I used to go to Julie's a lot in the early days. In their large back room with a table not unlike that used by King Arthur I would entertain the likes of Burt Lancaster, Marlon Brando, Robert Ryan, Ryan O'Neal and other luminaries of the cinema. Although the food was a bit ropey, they all liked it because of its atmosphere. It had a 1960s charm, inventive but safe, twee but delightfully odd. I went back recently and it had changed hardly at all. While the area had poshed up no end, with the suspect Orsini's opening opposite, Julie's remained a time-warp of dark cellar-rooms, tunnels, a sort of greenhouse white place and of course the old back room.

Even the food had moved up a notch. It is pleasant without reaching any serious culinary standards. My wild mushrooms in a pastry basket had very good pastry, my companion (there's a word I hate!) had aubergine and sour cream mousse with toasted pumpkin seeds. And liked it. My beef stroganoff was pretty revolting, old and tired beef strips in indifferent wild rice; the lady chose better with salmon baked in puff pastry with fennel and dill. The butterscotch crepes with cream cheese and ginger could generously be described as adequate. But the overall feel of the evening was rather endearing.
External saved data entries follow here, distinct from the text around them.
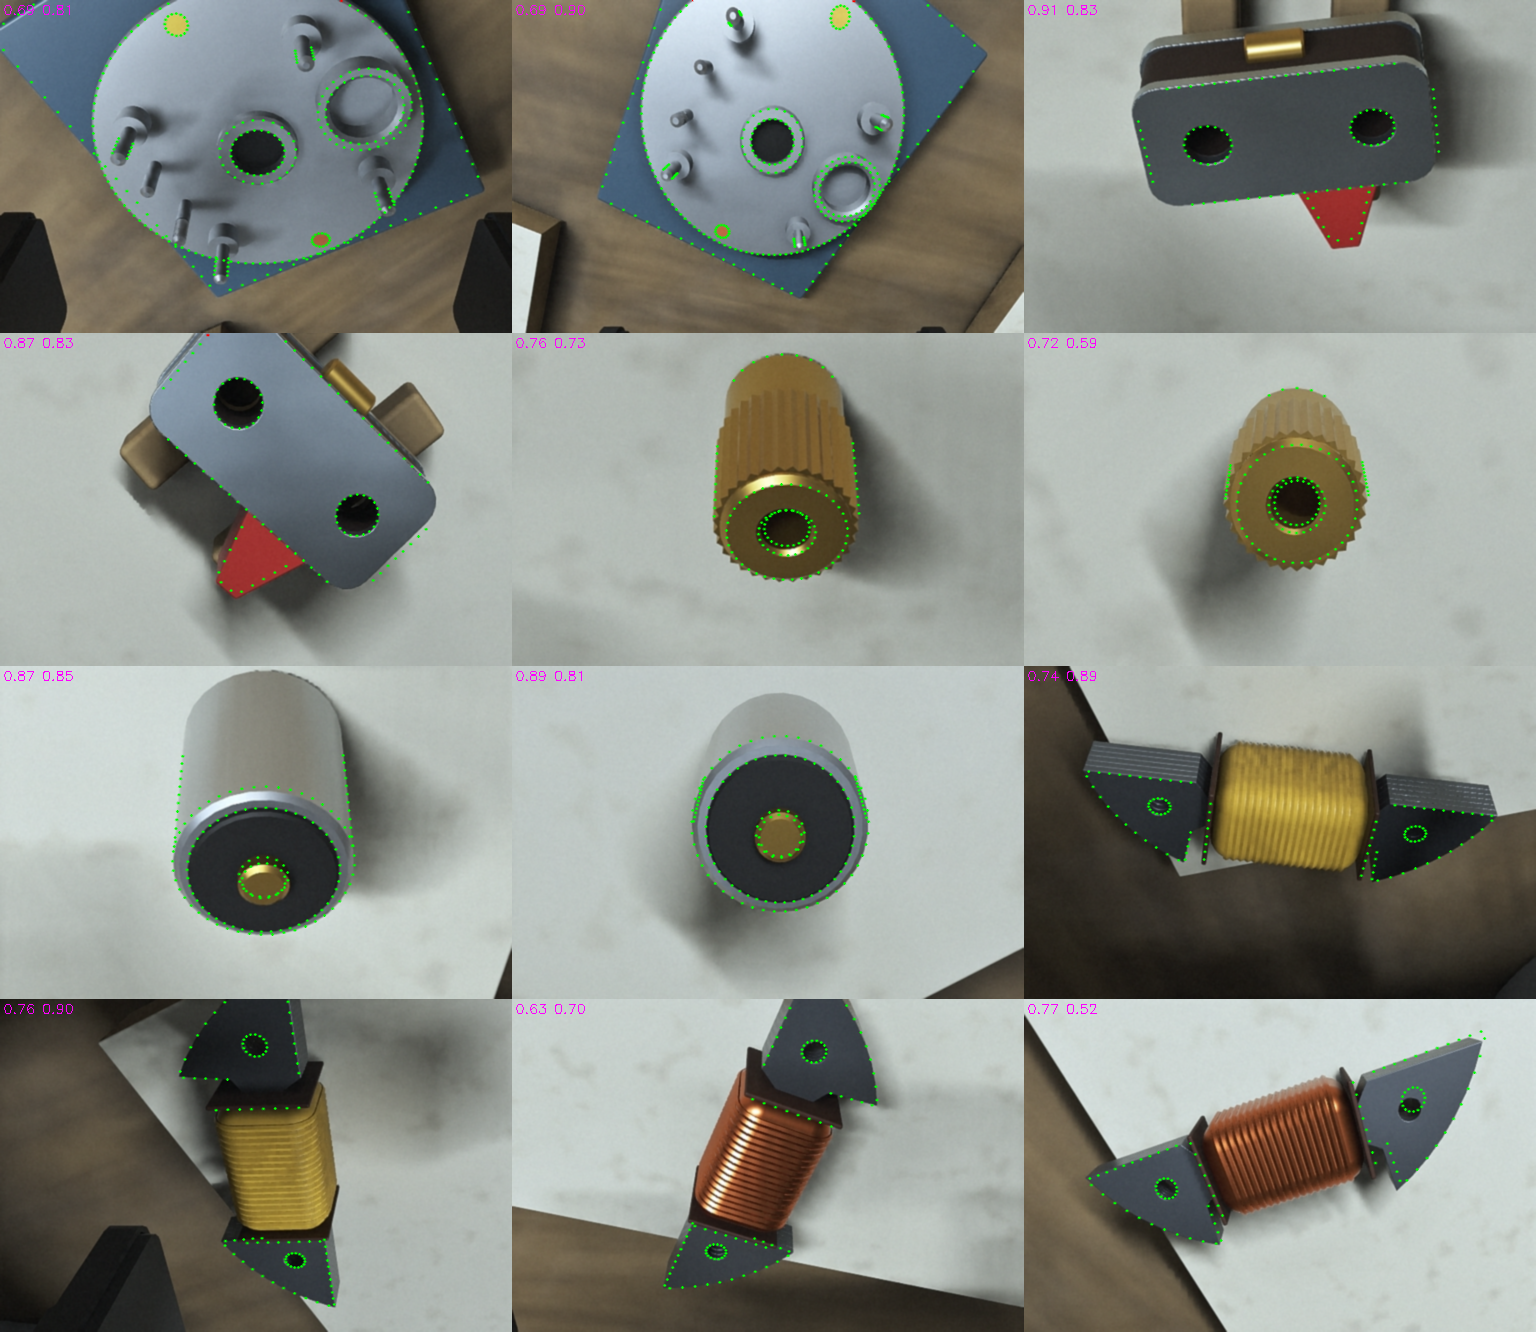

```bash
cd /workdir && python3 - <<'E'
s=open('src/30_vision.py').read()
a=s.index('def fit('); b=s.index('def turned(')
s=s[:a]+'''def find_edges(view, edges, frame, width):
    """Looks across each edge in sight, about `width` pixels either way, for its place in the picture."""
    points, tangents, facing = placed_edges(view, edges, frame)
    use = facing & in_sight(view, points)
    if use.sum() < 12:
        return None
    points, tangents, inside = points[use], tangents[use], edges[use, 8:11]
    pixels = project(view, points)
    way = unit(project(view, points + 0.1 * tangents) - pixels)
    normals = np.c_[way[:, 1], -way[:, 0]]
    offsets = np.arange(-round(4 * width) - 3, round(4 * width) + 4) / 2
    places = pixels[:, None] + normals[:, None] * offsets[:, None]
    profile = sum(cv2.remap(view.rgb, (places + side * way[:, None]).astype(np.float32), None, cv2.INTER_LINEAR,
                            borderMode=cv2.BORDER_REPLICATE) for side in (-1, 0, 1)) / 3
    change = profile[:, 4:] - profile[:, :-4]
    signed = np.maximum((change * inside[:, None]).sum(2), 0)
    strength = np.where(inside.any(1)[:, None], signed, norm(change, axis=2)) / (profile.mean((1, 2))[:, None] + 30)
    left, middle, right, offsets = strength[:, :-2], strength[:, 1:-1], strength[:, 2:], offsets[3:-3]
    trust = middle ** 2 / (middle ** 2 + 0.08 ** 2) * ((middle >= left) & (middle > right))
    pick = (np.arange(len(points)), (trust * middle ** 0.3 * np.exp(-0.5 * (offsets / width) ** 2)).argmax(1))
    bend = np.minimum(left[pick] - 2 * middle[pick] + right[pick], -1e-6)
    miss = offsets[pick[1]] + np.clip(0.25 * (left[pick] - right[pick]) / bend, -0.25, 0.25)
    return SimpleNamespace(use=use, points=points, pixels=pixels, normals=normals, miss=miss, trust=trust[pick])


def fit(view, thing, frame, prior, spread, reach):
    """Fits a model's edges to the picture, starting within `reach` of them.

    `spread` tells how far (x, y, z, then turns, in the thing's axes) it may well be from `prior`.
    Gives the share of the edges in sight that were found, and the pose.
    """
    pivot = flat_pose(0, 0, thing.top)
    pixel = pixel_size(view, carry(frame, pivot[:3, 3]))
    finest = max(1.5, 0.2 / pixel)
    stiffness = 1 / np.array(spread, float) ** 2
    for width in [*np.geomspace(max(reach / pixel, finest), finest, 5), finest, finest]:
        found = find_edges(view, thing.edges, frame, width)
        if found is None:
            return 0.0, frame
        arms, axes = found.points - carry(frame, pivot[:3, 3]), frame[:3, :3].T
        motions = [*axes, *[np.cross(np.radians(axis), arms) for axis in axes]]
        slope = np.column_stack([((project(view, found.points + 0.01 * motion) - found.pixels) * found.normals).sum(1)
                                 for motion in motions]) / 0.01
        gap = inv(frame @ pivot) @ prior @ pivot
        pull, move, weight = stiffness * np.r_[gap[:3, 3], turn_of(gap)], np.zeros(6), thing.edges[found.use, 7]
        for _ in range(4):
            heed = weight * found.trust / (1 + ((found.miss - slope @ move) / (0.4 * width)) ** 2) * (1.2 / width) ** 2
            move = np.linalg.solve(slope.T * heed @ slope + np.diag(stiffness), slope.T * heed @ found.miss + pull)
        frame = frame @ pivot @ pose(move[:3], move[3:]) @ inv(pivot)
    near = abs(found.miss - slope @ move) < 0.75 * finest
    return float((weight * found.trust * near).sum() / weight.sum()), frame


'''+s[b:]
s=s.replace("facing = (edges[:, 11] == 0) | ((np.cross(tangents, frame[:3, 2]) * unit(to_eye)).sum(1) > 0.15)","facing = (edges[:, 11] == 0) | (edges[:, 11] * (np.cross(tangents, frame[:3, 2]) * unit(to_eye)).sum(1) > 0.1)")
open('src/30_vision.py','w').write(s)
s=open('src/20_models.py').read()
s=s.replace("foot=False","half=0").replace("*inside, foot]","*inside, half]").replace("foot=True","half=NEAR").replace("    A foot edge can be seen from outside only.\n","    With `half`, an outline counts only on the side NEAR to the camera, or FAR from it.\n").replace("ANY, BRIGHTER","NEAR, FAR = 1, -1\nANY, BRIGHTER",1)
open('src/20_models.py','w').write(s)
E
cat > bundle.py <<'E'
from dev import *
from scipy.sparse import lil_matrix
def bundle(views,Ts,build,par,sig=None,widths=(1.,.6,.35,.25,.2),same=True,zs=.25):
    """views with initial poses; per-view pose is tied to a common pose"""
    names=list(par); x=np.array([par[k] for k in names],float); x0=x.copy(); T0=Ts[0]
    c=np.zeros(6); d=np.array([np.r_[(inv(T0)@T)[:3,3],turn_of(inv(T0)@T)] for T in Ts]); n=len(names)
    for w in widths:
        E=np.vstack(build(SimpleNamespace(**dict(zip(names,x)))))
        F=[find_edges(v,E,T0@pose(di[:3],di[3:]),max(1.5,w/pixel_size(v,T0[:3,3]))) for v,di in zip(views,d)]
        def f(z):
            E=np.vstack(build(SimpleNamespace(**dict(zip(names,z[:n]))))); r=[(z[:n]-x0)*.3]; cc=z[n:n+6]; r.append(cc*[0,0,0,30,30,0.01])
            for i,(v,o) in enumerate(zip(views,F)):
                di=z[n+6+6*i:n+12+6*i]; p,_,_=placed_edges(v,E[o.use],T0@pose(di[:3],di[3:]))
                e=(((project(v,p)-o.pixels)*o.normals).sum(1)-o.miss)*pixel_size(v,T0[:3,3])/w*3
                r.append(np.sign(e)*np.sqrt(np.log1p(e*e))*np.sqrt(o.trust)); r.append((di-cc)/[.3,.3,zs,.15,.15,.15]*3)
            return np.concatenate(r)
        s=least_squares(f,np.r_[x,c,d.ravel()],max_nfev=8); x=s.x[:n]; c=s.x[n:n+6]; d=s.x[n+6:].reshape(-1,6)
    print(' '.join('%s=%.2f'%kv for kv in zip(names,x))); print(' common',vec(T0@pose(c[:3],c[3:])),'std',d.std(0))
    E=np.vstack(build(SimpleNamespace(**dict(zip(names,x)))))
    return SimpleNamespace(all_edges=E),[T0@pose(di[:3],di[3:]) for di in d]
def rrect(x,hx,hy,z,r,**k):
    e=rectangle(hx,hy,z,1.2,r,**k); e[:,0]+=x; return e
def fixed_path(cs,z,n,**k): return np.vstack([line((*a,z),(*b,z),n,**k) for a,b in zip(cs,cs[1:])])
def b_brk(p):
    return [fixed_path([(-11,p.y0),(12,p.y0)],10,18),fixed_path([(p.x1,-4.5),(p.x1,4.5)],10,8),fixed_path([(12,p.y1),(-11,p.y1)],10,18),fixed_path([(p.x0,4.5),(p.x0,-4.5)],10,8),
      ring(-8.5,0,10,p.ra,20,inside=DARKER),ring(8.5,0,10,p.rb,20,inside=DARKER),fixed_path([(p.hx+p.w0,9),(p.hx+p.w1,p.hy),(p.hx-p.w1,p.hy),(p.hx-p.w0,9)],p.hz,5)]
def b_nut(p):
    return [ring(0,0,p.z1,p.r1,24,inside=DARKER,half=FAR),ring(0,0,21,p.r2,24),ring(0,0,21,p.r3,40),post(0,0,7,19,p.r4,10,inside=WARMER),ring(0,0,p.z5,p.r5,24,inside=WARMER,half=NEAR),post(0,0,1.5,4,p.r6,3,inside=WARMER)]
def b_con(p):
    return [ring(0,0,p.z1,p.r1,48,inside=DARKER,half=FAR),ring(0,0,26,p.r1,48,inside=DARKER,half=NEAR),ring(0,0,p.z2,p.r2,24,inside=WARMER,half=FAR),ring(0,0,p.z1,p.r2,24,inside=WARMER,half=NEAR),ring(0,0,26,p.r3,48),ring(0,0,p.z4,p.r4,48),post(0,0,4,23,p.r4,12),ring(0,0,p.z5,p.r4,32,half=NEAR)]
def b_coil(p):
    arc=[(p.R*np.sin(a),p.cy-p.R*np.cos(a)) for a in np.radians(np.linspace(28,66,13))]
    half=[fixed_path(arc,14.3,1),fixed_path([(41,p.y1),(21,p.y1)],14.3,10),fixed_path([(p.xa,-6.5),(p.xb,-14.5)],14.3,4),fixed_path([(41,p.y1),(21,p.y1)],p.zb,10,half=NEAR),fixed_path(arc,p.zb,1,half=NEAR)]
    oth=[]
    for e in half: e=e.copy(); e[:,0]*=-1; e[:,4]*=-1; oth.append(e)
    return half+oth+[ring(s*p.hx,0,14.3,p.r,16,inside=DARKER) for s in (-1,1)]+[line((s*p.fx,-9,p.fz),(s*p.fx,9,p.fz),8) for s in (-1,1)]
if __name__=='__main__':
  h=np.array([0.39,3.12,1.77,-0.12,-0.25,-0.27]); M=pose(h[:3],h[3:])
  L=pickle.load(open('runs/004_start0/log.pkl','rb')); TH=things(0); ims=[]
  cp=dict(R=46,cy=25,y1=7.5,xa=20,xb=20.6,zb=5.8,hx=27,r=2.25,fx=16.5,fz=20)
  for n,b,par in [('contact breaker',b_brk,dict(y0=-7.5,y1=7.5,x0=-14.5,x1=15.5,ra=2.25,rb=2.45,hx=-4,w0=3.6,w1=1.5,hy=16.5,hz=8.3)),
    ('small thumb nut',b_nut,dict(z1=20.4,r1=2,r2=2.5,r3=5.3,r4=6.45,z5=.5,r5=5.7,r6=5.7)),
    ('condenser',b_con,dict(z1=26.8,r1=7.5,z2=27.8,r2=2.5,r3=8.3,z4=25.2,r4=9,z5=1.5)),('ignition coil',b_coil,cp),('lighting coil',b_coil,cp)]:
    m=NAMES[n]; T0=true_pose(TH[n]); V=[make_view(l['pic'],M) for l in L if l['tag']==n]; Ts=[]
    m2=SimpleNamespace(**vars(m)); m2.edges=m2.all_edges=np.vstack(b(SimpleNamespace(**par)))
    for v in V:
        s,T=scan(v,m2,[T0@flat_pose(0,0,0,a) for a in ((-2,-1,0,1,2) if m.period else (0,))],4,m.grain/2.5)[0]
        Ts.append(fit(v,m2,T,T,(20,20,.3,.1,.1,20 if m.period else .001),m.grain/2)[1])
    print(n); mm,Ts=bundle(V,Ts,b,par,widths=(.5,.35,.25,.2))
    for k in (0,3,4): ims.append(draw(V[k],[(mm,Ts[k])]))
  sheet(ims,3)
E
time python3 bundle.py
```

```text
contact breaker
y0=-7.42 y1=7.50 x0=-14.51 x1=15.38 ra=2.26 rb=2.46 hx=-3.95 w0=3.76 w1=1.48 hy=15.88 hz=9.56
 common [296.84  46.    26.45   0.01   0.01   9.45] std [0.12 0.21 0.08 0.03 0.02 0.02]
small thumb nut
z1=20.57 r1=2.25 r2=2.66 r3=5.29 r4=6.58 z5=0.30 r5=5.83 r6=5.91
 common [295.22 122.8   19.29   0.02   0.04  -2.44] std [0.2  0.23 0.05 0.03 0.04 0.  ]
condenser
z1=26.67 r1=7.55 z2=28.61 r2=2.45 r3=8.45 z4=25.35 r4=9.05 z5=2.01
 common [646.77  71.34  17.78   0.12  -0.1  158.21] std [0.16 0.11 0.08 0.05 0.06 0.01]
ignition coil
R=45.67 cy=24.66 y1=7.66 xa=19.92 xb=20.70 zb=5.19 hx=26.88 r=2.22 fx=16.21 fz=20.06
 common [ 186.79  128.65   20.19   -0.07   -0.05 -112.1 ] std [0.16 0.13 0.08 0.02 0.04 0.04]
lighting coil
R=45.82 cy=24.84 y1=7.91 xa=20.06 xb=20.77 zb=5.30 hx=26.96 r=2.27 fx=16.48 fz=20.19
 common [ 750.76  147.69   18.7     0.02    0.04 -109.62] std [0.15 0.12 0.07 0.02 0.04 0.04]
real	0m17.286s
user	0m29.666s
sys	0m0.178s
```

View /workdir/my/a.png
No-one wants major meals every time they go out, it would be too exhausting. Ambience and charm make up for a lot. I do wonder, though, about all those diners sitting in a corridor leading from the bar to the back room and the greenhouse area. I've decided that any restaurant that can sell seats in a passageway must have some secret of success.

Nico Ladenis once said to me ruminatively, "You don't go out of your own area much, do you Michael? You don't even go to town very often." I remember London when there were no parking meters, no yellow lines, you could park anywhere at all and there were so few cars no-one cared. Why should I pay the chauffeur overtime just to eat in the West End?

I decided to go mad, leave my own area (Holland Park) and nip over to the South of France with Sarah. I was again vastly unimpressed with the horror of air travel. Why is it we are so often told the plane is going to be on time? I remember once I had a very alert travel agent and when I said to him a British Airways flight must be on time because they'd sworn it was, he said "Mr Winner, it is on the tarmac at Frankfurt with the engine on fire, it will not be leaving London soon at all!" He was right.

If today you pay the ridiculous price of first class in a desperate attempt to make life more pleasant, you can be sure the area will be full of people upgraded from coach or business and thus in my opinion overcrowded and horrible. I recall once having duck on British Airways and scraping off the sauce and seeing what looked like green mould. I pointed this out to the steward, who said, "It's mould, sir." "I didn't think we'd struck oil," I muttered ungraciously, and since then I've never eaten on a plane at all.

On last week's trip I faced the over-officiousness of airline staff. I had the same two very small bags I've always taken on club class and Sarah had one other tiny suitcase. "The flight's full, " I was told. "Put them in the hold." No good telling the British Airways rep the same-sized cases had been on thousands of times before. Eventually I stuck my briefcase into my suitcase for the journey on to the plane, and once inside took it out.

Needless to say the flight was not full at all, there were nine empty seats and masses of room for luggage.

And I'm still waiting to hear from BA why Concorde flights to Barbados are sold at three massively different prices. World's best airline? Hmmm.